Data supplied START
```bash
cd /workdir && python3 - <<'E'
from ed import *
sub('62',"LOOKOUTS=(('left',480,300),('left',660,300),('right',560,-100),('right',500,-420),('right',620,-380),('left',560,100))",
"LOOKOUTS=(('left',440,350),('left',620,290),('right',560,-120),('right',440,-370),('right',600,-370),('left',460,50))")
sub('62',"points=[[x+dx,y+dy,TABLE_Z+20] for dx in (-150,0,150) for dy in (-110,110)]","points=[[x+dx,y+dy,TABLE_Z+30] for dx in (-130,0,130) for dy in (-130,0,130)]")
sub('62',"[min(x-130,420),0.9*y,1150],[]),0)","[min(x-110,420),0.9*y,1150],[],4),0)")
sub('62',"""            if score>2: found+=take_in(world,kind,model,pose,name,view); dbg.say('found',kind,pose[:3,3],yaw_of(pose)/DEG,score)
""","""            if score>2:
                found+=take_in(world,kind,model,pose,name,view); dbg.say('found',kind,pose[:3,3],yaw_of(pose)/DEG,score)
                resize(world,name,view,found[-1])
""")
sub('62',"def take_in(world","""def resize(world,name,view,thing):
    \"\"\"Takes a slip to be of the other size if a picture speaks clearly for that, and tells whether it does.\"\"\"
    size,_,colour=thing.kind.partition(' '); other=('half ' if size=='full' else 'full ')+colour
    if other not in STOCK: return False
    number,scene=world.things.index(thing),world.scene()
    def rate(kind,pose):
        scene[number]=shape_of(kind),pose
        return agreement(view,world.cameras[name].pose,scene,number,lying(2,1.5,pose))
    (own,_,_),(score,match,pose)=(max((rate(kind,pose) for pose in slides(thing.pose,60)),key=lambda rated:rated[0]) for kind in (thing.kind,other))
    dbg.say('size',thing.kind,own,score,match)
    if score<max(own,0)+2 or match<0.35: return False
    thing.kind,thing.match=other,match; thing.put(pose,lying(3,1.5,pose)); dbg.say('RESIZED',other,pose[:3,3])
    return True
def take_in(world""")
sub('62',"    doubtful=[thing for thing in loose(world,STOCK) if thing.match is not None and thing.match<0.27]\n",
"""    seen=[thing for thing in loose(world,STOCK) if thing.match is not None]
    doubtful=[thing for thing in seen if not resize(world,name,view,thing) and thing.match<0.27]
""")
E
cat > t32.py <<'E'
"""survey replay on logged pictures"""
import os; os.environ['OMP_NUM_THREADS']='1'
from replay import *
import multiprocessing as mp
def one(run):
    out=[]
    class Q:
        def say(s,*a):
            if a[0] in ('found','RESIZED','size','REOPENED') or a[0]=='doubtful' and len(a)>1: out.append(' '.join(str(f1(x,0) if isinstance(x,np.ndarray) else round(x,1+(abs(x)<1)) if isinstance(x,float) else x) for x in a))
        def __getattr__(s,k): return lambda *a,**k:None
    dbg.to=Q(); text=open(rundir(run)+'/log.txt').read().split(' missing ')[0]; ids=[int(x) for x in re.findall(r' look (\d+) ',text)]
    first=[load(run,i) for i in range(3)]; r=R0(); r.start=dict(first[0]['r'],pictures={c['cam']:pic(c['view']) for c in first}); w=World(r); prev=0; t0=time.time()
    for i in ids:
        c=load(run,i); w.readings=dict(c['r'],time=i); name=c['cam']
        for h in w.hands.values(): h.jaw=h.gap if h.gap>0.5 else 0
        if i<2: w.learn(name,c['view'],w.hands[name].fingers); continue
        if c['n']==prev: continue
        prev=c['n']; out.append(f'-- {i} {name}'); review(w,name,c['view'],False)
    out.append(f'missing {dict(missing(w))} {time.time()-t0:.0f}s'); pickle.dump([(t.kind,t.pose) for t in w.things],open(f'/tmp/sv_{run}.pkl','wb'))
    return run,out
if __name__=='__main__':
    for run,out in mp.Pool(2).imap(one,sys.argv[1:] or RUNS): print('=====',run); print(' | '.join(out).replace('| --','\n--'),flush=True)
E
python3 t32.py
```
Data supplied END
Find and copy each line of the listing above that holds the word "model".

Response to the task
sub('62',"""            if score>2: found+=take_in(world,kind,model,pose,name,view); dbg.say('found',kind,pose[:3,3],yaw_of(pose)/DEG,score)
                found+=take_in(world,kind,model,pose,name,view); dbg.say('found',kind,pose[:3,3],yaw_of(pose)/DEG,score)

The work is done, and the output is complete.